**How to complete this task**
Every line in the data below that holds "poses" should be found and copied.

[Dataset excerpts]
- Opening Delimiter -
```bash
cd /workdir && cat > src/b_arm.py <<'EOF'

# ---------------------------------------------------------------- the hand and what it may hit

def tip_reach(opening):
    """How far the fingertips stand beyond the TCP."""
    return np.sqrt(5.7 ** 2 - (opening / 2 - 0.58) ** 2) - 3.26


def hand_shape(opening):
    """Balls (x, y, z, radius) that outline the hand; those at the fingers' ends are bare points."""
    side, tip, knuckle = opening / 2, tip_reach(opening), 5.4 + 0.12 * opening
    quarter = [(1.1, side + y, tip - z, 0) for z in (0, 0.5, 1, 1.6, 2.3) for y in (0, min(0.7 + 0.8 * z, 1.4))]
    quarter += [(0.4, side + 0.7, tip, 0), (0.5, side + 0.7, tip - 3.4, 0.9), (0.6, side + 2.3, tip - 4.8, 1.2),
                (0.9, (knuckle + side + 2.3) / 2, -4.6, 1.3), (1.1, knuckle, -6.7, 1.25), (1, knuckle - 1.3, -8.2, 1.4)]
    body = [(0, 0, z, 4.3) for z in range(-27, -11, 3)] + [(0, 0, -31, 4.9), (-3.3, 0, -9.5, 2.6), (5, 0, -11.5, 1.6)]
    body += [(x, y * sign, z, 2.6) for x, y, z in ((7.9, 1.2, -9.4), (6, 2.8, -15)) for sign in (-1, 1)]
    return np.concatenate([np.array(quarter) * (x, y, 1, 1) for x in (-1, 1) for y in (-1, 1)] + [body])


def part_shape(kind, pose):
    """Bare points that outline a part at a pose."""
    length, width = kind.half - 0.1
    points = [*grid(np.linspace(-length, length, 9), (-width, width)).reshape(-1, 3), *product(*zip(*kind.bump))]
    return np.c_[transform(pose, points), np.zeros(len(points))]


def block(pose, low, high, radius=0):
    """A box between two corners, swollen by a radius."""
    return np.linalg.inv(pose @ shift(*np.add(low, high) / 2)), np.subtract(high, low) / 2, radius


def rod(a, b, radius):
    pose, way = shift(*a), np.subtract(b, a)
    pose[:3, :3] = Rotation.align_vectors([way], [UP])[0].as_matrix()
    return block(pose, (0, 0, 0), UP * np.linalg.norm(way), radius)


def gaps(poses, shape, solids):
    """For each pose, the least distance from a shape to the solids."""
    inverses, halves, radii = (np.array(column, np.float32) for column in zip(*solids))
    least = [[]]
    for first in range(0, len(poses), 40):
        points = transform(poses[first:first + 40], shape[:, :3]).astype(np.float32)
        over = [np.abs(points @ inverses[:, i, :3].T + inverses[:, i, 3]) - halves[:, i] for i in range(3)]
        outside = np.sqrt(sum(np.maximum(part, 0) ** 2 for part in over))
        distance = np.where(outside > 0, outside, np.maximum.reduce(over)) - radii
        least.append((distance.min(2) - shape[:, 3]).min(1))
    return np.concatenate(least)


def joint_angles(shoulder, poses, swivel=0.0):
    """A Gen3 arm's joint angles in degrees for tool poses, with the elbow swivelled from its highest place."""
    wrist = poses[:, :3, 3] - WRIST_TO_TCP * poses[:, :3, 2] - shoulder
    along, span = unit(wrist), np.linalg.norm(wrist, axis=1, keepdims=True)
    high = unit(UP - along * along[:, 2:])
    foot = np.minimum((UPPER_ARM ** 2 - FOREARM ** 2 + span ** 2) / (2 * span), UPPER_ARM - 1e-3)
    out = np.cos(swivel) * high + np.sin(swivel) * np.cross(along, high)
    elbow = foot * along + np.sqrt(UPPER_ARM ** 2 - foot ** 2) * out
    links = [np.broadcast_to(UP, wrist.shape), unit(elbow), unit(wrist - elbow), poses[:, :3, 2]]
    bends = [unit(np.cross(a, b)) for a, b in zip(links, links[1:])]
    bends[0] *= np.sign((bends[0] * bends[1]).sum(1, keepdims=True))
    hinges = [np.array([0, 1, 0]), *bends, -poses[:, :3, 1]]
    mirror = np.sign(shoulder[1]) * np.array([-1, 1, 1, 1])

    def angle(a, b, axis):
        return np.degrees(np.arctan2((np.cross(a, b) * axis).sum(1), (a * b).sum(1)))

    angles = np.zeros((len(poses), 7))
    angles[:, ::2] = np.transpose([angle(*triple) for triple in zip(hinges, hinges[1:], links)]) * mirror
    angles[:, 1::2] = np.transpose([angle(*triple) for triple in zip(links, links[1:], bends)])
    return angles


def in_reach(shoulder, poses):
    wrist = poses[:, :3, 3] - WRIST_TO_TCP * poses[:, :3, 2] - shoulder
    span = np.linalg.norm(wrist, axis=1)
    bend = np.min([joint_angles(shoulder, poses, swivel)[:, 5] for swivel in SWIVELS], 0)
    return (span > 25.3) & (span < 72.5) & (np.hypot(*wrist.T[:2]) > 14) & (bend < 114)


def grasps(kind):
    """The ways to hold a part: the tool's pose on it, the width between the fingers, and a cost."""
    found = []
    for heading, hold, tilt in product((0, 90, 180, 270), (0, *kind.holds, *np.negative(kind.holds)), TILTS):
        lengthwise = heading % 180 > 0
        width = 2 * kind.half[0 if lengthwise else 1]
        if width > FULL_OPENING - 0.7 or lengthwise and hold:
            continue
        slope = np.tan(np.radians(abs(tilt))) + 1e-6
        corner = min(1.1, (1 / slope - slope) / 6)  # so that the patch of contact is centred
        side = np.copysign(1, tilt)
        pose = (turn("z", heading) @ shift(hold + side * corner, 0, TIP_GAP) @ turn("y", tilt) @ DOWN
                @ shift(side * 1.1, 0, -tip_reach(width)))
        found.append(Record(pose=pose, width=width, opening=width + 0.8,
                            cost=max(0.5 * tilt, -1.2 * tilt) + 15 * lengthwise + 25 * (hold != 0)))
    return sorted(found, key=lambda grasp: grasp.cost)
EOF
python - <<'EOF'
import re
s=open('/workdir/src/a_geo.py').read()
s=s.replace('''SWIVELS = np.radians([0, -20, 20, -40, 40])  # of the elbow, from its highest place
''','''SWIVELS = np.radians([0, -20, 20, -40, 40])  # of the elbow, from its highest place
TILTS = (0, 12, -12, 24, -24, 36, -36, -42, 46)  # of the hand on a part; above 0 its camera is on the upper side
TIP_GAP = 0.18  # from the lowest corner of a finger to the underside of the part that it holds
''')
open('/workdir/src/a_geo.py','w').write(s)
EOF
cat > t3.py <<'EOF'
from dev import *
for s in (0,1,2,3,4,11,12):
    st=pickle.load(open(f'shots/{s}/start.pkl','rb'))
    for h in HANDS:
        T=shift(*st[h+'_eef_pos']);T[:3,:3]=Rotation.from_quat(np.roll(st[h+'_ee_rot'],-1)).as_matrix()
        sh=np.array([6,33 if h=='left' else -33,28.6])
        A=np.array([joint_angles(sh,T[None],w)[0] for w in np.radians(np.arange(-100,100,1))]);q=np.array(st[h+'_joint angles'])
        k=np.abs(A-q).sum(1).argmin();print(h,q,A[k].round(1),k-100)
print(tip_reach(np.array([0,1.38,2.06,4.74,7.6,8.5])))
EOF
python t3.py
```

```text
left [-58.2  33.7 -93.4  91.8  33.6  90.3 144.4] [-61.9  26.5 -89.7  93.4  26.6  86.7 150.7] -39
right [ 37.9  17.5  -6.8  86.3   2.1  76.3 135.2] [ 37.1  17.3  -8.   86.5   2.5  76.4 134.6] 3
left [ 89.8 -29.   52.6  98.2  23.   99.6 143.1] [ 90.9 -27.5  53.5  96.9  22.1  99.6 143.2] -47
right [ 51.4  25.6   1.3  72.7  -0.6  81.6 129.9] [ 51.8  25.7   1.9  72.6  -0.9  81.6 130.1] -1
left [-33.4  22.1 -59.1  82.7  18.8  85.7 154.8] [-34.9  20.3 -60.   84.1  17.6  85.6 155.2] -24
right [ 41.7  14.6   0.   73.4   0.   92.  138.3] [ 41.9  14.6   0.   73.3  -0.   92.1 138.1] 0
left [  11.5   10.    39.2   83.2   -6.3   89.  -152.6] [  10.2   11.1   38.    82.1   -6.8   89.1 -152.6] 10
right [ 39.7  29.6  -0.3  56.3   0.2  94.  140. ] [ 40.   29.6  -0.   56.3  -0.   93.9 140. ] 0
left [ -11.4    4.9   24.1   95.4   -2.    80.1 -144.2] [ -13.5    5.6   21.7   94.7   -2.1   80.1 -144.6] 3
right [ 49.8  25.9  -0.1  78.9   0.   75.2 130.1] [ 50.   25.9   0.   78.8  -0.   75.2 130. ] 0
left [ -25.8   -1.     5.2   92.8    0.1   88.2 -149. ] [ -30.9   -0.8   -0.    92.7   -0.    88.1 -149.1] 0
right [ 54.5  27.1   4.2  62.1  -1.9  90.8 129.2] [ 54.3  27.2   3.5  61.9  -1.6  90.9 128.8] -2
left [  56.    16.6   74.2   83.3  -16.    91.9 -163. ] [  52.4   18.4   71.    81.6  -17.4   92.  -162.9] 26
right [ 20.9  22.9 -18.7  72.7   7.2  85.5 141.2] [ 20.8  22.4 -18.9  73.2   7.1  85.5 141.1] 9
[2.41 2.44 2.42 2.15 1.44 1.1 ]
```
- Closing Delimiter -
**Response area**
def gaps(poses, shape, solids):
    for first in range(0, len(poses), 40):
        points = transform(poses[first:first + 40], shape[:, :3]).astype(np.float32)
def joint_angles(shoulder, poses, swivel=0.0):
    """A Gen3 arm's joint angles in degrees for tool poses, with the elbow swivelled from its highest place."""
    wrist = poses[:, :3, 3] - WRIST_TO_TCP * poses[:, :3, 2] - shoulder
    links = [np.broadcast_to(UP, wrist.shape), unit(elbow), unit(wrist - elbow), poses[:, :3, 2]]
    hinges = [np.array([0, 1, 0]), *bends, -poses[:, :3, 1]]
    angles = np.zeros((len(poses), 7))
def in_reach(shoulder, poses):
    wrist = poses[:, :3, 3] - WRIST_TO_TCP * poses[:, :3, 2] - shoulder
    bend = np.min([joint_angles(shoulder, poses, swivel)[:, 5] for swivel in SWIVELS], 0)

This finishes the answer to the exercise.